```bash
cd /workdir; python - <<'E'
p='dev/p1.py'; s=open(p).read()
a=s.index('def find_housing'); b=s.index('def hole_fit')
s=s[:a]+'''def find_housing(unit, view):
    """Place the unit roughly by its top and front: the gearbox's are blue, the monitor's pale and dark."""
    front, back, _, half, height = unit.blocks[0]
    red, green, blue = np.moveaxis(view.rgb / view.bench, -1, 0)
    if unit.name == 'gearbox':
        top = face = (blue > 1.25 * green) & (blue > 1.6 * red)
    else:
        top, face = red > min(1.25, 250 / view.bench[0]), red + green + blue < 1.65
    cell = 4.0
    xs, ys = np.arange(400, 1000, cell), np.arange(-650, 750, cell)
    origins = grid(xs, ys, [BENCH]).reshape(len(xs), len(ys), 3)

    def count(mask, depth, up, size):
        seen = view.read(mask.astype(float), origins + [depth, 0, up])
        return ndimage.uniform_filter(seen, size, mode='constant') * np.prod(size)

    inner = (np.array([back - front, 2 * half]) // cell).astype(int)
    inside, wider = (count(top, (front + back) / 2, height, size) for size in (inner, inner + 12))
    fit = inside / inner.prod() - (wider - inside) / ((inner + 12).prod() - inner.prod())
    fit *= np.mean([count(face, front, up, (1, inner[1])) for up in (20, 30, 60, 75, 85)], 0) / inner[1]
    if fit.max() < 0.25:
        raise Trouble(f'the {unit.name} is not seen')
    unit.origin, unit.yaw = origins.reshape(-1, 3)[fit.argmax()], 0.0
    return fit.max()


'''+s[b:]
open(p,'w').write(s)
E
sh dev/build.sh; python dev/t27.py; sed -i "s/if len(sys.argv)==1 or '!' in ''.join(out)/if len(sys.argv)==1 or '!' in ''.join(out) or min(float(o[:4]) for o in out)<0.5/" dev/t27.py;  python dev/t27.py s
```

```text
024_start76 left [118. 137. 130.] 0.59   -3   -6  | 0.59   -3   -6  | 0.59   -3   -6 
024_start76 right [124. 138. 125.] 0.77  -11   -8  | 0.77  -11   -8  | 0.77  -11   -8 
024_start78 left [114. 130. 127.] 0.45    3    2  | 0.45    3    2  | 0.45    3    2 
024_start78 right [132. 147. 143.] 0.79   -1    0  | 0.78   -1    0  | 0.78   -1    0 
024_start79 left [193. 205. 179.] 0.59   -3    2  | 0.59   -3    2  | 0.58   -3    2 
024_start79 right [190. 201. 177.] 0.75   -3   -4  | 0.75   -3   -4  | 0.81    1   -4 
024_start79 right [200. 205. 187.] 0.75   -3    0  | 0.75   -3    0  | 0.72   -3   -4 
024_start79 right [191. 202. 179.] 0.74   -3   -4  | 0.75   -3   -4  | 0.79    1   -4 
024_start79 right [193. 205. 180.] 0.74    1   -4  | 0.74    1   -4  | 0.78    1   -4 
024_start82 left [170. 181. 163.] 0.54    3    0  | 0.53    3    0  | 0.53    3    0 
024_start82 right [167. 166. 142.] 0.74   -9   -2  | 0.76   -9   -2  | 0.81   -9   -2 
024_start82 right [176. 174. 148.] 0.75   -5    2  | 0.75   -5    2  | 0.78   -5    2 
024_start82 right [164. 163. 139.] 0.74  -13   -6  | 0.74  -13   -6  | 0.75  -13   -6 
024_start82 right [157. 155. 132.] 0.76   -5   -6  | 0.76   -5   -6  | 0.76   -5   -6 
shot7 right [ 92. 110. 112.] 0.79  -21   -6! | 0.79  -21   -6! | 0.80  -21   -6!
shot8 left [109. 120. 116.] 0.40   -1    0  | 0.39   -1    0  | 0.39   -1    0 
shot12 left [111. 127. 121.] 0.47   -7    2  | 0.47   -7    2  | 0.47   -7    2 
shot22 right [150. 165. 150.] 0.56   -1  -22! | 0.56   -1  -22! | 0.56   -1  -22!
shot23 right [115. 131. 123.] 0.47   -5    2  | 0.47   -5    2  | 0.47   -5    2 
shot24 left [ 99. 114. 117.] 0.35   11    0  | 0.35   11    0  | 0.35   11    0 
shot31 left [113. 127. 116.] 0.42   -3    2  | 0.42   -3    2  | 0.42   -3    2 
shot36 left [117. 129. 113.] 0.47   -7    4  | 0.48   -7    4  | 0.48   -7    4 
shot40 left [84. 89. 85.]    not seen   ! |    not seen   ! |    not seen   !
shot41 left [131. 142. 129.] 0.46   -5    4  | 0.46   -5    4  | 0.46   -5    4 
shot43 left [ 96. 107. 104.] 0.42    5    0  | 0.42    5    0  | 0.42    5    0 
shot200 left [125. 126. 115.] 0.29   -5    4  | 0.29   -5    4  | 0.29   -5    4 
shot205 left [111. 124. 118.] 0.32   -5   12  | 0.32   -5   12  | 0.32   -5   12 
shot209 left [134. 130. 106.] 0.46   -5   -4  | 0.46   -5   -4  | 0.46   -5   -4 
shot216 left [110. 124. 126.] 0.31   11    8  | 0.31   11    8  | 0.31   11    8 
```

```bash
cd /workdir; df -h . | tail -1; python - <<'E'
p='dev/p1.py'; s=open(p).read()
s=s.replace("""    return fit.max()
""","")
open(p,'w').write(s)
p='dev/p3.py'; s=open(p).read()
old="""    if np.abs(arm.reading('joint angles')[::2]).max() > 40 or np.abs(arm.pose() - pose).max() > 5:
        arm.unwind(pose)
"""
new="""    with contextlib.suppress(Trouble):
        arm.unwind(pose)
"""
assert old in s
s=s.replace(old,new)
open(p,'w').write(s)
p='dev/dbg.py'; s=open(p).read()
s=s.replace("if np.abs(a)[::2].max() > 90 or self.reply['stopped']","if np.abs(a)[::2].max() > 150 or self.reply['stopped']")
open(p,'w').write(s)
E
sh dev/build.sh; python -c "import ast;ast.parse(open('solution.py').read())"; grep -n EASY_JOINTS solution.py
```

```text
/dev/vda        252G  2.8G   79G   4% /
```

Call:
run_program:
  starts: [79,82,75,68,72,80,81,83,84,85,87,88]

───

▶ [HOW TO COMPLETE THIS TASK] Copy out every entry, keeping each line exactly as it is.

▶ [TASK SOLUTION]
```bash
cd /workdir; python - <<'E'
p='dev/p1.py'; s=open(p).read()
a=s.index('def find_housing'); b=s.index('def hole_fit')
s=s[:a]+'''def find_housing(unit, view):
    """Place the unit roughly by its top and front: the gearbox's are blue, the monitor's pale and dark."""
    front, back, _, half, height = unit.blocks[0]
    red, green, blue = np.moveaxis(view.rgb / view.bench, -1, 0)
    if unit.name == 'gearbox':
        top = face = (blue > 1.25 * green) & (blue > 1.6 * red)
    else:
        top, face = red > min(1.25, 250 / view.bench[0]), red + green + blue < 1.65
    cell = 4.0
    xs, ys = np.arange(400, 1000, cell), np.arange(-650, 750, cell)
    origins = grid(xs, ys, [BENCH]).reshape(len(xs), len(ys), 3)

    def count(mask, depth, up, size):
        seen = view.read(mask.astype(float), origins + [depth, 0, up])
        return ndimage.uniform_filter(seen, size, mode='constant') * np.prod(size)

    inner = (np.array([back - front, 2 * half]) // cell).astype(int)
    inside, wider = (count(top, (front + back) / 2, height, size) for size in (inner, inner + 12))
    fit = inside / inner.prod() - (wider - inside) / ((inner + 12).prod() - inner.prod())
    fit *= np.mean([count(face, front, up, (1, inner[1])) for up in (20, 30, 60, 75, 85)], 0) / inner[1]
    if fit.max() < 0.25:
        raise Trouble(f'the {unit.name} is not seen')
    unit.origin, unit.yaw = origins.reshape(-1, 3)[fit.argmax()], 0.0
    return fit.max()


'''+s[b:]
open(p,'w').write(s)
E
sh dev/build.sh; python dev/t27.py; sed -i "s/if len(sys.argv)==1 or '!' in ''.join(out)/if len(sys.argv)==1 or '!' in ''.join(out) or min(float(o[:4]) for o in out)<0.5/" dev/t27.py;  python dev/t27.py s
```

```text
024_start76 left [118. 137. 130.] 0.59   -3   -6  | 0.59   -3   -6  | 0.59   -3   -6 
024_start76 right [124. 138. 125.] 0.77  -11   -8  | 0.77  -11   -8  | 0.77  -11   -8 
024_start78 left [114. 130. 127.] 0.45    3    2  | 0.45    3    2  | 0.45    3    2 
024_start78 right [132. 147. 143.] 0.79   -1    0  | 0.78   -1    0  | 0.78   -1    0 
024_start79 left [193. 205. 179.] 0.59   -3    2  | 0.59   -3    2  | 0.58   -3    2 
024_start79 right [190. 201. 177.] 0.75   -3   -4  | 0.75   -3   -4  | 0.81    1   -4 
024_start79 right [200. 205. 187.] 0.75   -3    0  | 0.75   -3    0  | 0.72   -3   -4 
024_start79 right [191. 202. 179.] 0.74   -3   -4  | 0.75   -3   -4  | 0.79    1   -4 
024_start79 right [193. 205. 180.] 0.74    1   -4  | 0.74    1   -4  | 0.78    1   -4 
024_start82 left [170. 181. 163.] 0.54    3    0  | 0.53    3    0  | 0.53    3    0 
024_start82 right [167. 166. 142.] 0.74   -9   -2  | 0.76   -9   -2  | 0.81   -9   -2 
024_start82 right [176. 174. 148.] 0.75   -5    2  | 0.75   -5    2  | 0.78   -5    2 
024_start82 right [164. 163. 139.] 0.74  -13   -6  | 0.74  -13   -6  | 0.75  -13   -6 
024_start82 right [157. 155. 132.] 0.76   -5   -6  | 0.76   -5   -6  | 0.76   -5   -6 
shot7 right [ 92. 110. 112.] 0.79  -21   -6! | 0.79  -21   -6! | 0.80  -21   -6!
shot8 left [109. 120. 116.] 0.40   -1    0  | 0.39   -1    0  | 0.39   -1    0 
shot12 left [111. 127. 121.] 0.47   -7    2  | 0.47   -7    2  | 0.47   -7    2 
shot22 right [150. 165. 150.] 0.56   -1  -22! | 0.56   -1  -22! | 0.56   -1  -22!
shot23 right [115. 131. 123.] 0.47   -5    2  | 0.47   -5    2  | 0.47   -5    2 
shot24 left [ 99. 114. 117.] 0.35   11    0  | 0.35   11    0  | 0.35   11    0 
shot31 left [113. 127. 116.] 0.42   -3    2  | 0.42   -3    2  | 0.42   -3    2 
shot36 left [117. 129. 113.] 0.47   -7    4  | 0.48   -7    4  | 0.48   -7    4 
shot40 left [84. 89. 85.]    not seen   ! |    not seen   ! |    not seen   !
shot41 left [131. 142. 129.] 0.46   -5    4  | 0.46   -5    4  | 0.46   -5    4 
shot43 left [ 96. 107. 104.] 0.42    5    0  | 0.42    5    0  | 0.42    5    0 
shot200 left [125. 126. 115.] 0.29   -5    4  | 0.29   -5    4  | 0.29   -5    4 
shot205 left [111. 124. 118.] 0.32   -5   12  | 0.32   -5   12  | 0.32   -5   12 
shot209 left [134. 130. 106.] 0.46   -5   -4  | 0.46   -5   -4  | 0.46   -5   -4 
shot216 left [110. 124. 126.] 0.31   11    8  | 0.31   11    8  | 0.31   11    8 
```

```bash
cd /workdir; df -h . | tail -1; python - <<'E'
p='dev/p1.py'; s=open(p).read()
s=s.replace("""    return fit.max()
""","")
open(p,'w').write(s)
p='dev/p3.py'; s=open(p).read()
old="""    if np.abs(arm.reading('joint angles')[::2]).max() > 40 or np.abs(arm.pose() - pose).max() > 5:
        arm.unwind(pose)
"""
new="""    with contextlib.suppress(Trouble):
        arm.unwind(pose)
"""
assert old in s
s=s.replace(old,new)
open(p,'w').write(s)
p='dev/dbg.py'; s=open(p).read()
s=s.replace("if np.abs(a)[::2].max() > 90 or self.reply['stopped']","if np.abs(a)[::2].max() > 150 or self.reply['stopped']")
open(p,'w').write(s)
E
sh dev/build.sh; python -c "import ast;ast.parse(open('solution.py').read())"; grep -n EASY_JOINTS solution.py
```

```text
/dev/vda        252G  2.8G   79G   4% /
```

Call:
run_program:
  starts: [79,82,75,68,72,80,81,83,84,85,87,88]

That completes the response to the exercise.